For many people it also helps with the fungus/bacteria balance of the scalp because it's a much more stable microbiome not being blasted with detergents.
Many people who can't imagine it working are thinking about how their scalp behaves under conditions of constantly being stripped with harsh detergents and then smothered with thick emollients and silicones. And yes, it takes a good 6 weeks of gross, smelly, greasy, nasty-ass hair and scalp for the whole system to calm down and adjust.
Also, people who don't know to clarify first end up with really, really gross hair because of the silicone deposits left in the hair and how they react with the increasingly waxy oil, which is disgusting and extremely sticky. Remember, silicone and sebum do NOT play well together.
So you get a lot of people experimenting with it for a week or two, getting overwhelmingly gross, sticky, filthy hair and giving up.
I learned this the hard way. I tried for 2 months and my hair just got worse and worse until my fiance at the time insisted I wash it. That's when I found out about the clarifying part. After that, I transitioned just fine, and I've been doing it one and off for over a decade with no spousal complaints. In fact, DH has recently switched over to only shampooing once a month, and only with silicone free shampoo, and only using jojoba oil as conditioner (closest oil to sebum). He has sensitive skin and was getting an itchy, dry scalp with most shampoos he tried, so he wanted to try it.
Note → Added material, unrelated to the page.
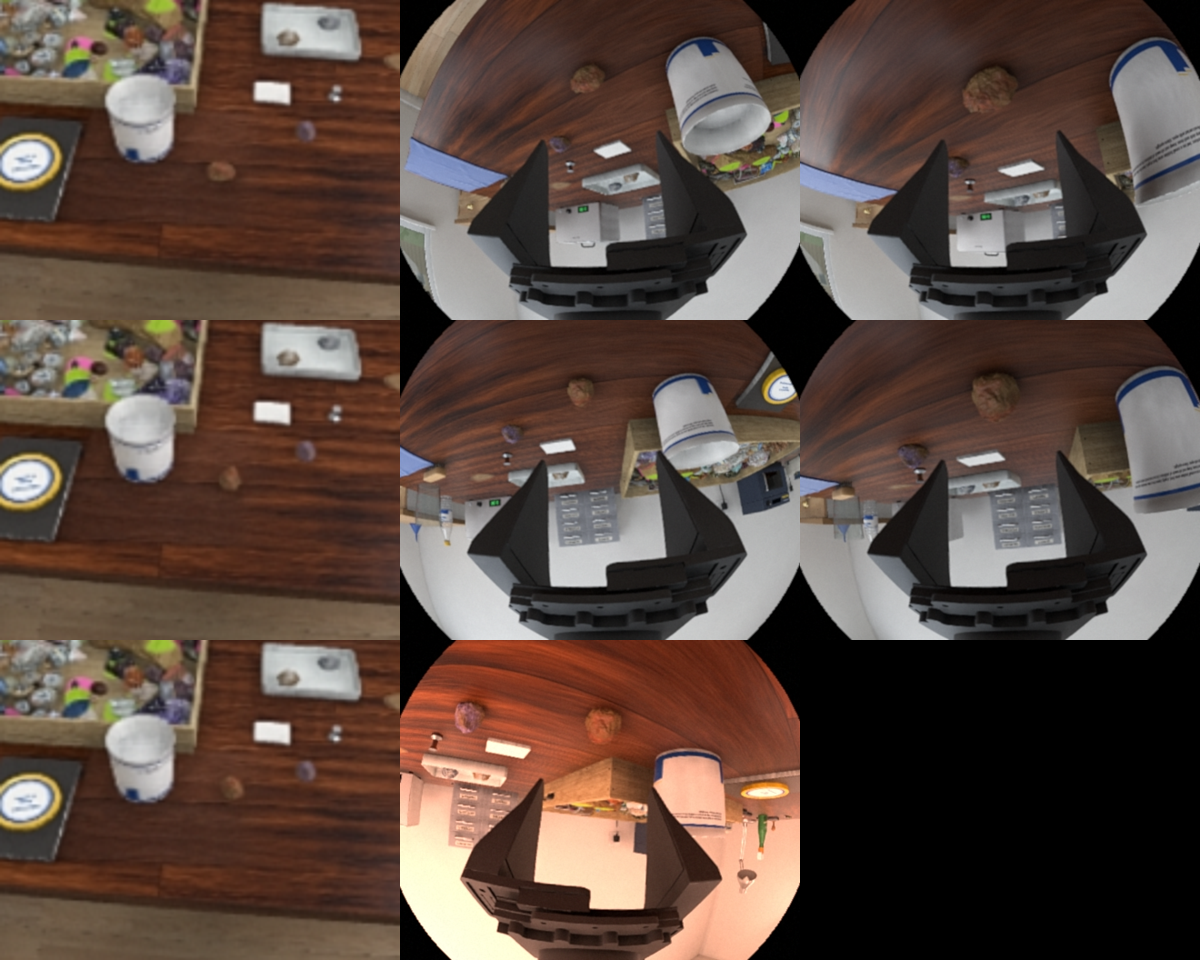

Funnily enough, I'm currently washing my hair with shampoo because my scalp seems to be doing something insane with the ultra high humidity in Newfoundland and I have sporadic psoriasis that has flared up, so I have to use tar shampoo. But I hate it because my hair gets so greasy and dirty in like a day now. It goes from being way too dry and frizzy the day I wash it to nice for about half a day, then to gross and greasy in the snap of a finger. I really hate it. I typically like to run my hands through my hair and now they come out greasy, it's so gross.
FTR, there are folks who don't even use water. They build up their soft, smooth waxy layer and then clean their hair daily by using a boar bristle brush.
This is where that old tradition of brushing your hair with 100 strokes every evening comes from, and is most commonly practiced in some of the traditional long hair communities. This is called sebum-only haircare. The boar bristles are so densely packed in the brush that they'll remove any excess sebum and dirt/skin cells from the hair, leaving just the thinnest sheen of sebum, and nice smooth hair.
For the ultra long hair folks of Nordic descent, even getting hair that long wet will lead to breakage from the weight alone and how fragile the strands are at the end after so many years.
When I started playing with water only, which I actually did in an effort to control my psoriasis, which it did really well until recently (thanks healthy microbiome!), I ended up chatting online with an American Amish girl. They're not allowed to cut their hair at all, ever. Because of their Nordic ancestry, their hair is super fine and fragile, so it gets very easily damaged, and preventing split ends is critical, otherwise they can end up with a giant, frizzy, knotted mess that they're not allowed to cut. So a lot of them never wet their hair because the risk of breakage and splits would be too high.
That's everyone's fun facts about hair for today.